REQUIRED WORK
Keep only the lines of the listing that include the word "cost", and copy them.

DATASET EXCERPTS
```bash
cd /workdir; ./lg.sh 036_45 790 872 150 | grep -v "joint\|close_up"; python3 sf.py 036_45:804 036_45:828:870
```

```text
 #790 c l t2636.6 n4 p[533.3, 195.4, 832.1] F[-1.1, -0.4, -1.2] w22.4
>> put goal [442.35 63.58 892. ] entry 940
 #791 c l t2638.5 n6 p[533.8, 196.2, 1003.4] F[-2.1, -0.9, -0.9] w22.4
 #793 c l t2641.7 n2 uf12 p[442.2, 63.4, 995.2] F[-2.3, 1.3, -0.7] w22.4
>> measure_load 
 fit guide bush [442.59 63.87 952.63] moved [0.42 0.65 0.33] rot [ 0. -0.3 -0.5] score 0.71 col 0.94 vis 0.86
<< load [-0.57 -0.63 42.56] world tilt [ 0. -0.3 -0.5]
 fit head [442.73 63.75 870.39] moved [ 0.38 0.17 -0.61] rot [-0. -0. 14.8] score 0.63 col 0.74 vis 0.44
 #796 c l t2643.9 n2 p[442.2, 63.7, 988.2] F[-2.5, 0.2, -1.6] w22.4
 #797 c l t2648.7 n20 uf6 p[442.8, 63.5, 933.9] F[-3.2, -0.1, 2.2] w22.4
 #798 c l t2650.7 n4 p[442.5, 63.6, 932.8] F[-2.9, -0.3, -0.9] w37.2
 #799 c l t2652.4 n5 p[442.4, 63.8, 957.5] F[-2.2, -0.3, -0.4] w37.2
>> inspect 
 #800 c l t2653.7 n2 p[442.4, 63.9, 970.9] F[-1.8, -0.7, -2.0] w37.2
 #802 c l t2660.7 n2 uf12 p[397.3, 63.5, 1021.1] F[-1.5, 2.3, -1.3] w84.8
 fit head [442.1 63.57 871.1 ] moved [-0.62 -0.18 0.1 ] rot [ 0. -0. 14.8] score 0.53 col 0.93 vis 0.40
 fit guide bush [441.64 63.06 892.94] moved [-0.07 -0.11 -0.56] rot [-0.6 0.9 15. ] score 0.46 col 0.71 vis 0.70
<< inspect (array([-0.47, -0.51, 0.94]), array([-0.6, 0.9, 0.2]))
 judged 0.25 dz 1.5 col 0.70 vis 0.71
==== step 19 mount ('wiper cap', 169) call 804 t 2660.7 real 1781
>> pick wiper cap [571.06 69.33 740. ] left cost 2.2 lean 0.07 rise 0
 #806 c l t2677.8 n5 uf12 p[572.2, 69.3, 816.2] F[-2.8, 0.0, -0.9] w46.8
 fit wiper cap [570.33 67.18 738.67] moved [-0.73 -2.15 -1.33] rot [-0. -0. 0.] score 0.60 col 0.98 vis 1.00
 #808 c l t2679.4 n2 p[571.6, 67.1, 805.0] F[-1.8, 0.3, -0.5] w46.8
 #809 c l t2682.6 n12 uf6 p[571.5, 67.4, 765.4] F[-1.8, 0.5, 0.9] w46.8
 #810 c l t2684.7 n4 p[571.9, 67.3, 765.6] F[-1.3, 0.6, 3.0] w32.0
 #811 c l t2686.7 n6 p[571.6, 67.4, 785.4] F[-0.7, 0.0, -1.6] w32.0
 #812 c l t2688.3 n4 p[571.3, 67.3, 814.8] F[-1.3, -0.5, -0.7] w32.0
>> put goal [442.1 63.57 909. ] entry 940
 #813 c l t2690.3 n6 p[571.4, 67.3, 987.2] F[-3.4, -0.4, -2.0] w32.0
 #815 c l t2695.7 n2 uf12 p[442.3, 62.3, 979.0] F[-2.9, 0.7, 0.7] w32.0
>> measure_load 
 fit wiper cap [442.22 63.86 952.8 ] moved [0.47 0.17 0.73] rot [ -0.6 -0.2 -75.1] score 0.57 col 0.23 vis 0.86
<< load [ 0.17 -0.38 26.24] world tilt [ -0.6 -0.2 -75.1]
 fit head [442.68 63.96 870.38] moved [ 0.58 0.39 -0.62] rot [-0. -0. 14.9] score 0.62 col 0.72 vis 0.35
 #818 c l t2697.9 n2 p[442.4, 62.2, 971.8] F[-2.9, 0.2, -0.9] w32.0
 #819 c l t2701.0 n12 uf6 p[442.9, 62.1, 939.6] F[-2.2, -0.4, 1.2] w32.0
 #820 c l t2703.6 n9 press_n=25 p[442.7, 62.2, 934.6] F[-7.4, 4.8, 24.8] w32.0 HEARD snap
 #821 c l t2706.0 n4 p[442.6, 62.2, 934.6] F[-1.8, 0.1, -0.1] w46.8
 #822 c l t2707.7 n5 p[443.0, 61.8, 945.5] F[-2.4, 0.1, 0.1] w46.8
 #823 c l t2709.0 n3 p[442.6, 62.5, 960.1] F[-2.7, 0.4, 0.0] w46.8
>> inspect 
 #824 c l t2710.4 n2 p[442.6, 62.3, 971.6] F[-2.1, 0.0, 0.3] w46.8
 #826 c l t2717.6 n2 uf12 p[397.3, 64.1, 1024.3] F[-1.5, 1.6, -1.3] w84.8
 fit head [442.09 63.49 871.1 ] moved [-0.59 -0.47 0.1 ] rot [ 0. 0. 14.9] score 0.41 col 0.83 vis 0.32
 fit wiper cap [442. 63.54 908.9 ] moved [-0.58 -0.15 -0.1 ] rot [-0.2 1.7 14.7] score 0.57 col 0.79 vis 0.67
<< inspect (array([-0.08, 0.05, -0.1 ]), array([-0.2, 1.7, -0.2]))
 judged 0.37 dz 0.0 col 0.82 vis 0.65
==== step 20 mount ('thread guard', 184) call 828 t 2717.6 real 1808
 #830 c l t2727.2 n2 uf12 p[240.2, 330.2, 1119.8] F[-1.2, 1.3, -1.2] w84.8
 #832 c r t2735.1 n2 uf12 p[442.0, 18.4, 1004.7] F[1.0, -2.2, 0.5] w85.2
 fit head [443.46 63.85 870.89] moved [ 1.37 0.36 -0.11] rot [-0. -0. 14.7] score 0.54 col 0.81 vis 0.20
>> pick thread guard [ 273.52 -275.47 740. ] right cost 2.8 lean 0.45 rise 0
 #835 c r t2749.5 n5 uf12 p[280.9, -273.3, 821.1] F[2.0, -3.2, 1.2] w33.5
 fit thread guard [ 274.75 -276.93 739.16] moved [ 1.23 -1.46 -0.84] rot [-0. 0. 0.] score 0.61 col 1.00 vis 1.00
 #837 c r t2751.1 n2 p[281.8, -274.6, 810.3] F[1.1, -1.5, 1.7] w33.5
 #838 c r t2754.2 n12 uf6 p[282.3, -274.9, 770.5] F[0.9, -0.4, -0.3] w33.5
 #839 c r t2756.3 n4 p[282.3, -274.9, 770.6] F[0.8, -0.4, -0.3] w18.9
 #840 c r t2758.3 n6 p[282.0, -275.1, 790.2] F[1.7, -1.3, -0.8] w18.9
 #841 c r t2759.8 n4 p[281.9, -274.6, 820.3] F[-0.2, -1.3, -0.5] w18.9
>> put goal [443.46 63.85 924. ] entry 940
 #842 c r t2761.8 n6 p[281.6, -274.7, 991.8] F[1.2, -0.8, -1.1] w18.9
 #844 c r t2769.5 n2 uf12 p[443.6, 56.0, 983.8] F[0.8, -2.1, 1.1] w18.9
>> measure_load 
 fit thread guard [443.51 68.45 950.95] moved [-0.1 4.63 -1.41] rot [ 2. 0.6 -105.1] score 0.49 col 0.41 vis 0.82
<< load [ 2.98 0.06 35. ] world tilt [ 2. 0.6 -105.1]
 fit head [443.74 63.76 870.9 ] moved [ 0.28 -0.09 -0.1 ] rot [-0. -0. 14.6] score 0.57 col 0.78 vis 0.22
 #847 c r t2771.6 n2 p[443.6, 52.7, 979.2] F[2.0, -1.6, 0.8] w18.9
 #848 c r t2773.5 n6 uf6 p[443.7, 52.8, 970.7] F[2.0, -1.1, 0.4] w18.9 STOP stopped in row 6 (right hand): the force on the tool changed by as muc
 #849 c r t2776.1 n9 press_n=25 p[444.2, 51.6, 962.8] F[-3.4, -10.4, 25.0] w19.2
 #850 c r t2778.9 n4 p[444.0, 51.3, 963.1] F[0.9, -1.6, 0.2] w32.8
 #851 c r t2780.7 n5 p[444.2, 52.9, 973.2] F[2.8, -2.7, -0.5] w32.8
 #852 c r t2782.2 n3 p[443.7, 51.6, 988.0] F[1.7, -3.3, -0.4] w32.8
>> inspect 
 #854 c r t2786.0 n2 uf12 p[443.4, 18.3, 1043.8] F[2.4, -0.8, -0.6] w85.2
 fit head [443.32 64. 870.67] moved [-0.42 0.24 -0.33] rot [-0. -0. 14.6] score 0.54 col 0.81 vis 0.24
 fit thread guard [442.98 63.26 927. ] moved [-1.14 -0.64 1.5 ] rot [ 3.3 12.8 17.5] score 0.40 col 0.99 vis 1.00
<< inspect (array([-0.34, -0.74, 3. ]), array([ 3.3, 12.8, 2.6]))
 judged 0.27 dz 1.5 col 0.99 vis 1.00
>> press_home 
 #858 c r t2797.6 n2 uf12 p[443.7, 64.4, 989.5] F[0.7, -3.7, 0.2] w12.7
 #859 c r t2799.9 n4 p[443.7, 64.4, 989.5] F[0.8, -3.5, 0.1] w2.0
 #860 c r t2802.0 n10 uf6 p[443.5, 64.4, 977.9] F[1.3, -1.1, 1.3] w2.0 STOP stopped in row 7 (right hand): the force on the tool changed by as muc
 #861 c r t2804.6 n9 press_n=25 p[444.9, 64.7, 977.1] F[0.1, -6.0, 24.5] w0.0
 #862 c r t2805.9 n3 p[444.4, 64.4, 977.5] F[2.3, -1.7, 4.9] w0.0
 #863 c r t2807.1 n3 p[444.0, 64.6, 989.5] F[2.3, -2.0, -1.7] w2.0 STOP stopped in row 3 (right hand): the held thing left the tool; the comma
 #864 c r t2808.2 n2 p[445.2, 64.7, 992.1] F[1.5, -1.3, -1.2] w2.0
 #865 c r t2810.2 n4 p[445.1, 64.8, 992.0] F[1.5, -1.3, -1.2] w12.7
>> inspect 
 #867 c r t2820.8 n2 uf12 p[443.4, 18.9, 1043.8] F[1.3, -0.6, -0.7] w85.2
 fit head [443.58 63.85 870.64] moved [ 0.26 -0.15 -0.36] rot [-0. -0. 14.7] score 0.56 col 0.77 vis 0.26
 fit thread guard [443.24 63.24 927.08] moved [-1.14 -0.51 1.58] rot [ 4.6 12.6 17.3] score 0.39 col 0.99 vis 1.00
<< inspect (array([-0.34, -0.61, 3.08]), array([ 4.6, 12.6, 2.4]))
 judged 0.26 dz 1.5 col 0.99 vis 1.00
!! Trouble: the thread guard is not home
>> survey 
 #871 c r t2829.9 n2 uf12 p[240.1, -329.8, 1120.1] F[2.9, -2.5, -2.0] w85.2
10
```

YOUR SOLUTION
>> pick wiper cap [571.06 69.33 740. ] left cost 2.2 lean 0.07 rise 0
>> pick thread guard [ 273.52 -275.47 740. ] right cost 2.8 lean 0.45 rise 0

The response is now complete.